Quand l'évêque décide de scinder la paroisse en deux entités, Santa Maria et Sacro Cuore, l'atmosphère locale devient explosive. Après avoir entendu dire « nous » pour désigner le collectif des familles ou des habitants, Maurizio découvre un changement dans les conversations des anciens, le soir sur les chaises basses sorties sur les trottoirs : il s'étonne de ces « eux » et de ces « ils » qui sanctionnent la division soudaine de la communauté. C'est ainsi que se prépare la guerre des saints.
La fête de la Rencontre se déroule selon une coutume séculaire : au terme d'une procession double, les statues de la Vierge éplorée et du Christ ressuscité se rencontrent sur la place centrale de Crabas. La partition décidée par les autorités religieuses et l'ambition de don Gigi à la tête de la nouvelle paroisse risquent de gâcher la fête qu'attendent les habitants, même les moins pieux. La rivalité qui anime les garçons n'est pas de bonne augure depuis que l'un d'eux a rejoint la paroisse sécessionniste.

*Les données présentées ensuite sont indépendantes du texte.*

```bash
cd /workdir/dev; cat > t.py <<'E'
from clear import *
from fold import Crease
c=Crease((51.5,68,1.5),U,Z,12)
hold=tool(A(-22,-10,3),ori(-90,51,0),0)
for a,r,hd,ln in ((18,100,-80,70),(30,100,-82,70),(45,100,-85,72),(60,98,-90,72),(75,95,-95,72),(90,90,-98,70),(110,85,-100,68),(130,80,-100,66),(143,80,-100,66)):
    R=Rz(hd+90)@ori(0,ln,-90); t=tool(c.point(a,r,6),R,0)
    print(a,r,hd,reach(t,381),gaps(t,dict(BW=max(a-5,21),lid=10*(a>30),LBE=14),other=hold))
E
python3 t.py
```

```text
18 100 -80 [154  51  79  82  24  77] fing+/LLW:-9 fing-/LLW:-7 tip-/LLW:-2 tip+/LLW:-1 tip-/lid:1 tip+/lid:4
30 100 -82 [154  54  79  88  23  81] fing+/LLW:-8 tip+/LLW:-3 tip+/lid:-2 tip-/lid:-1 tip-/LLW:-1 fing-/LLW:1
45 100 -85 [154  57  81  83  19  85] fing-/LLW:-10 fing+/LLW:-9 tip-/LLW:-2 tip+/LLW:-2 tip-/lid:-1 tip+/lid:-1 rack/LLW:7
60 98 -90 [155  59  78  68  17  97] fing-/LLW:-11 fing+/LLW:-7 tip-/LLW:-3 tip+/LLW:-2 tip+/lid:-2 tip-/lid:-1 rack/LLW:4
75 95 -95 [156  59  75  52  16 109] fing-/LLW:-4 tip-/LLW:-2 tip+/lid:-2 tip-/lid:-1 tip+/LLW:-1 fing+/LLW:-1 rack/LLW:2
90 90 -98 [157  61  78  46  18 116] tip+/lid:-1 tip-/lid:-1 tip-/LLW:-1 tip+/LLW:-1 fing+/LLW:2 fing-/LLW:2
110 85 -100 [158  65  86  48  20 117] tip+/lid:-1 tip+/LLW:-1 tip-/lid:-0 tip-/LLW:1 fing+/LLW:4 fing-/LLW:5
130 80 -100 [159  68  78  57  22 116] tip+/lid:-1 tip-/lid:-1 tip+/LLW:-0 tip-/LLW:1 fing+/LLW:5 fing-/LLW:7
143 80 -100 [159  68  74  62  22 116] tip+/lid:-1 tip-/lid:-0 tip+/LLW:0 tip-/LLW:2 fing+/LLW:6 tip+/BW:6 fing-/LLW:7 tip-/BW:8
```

Pourtant, dans cette longue nouvelle qui ne prend jamais vraiment des allures de Clochemerle malgré la possibilité qu'offre le sujet, la sagesse prend naissance paradoxalement chez ces gamins qui paraissaient prêts à rejoindre l'affrontement collectif. Telle est la morale de l'histoire.
• Michela Murgia. La guerre des saints. Traduit par Nathalie Bauer. Seuil, 2013, 114 pages (L'incontro. Einaudi, 2012)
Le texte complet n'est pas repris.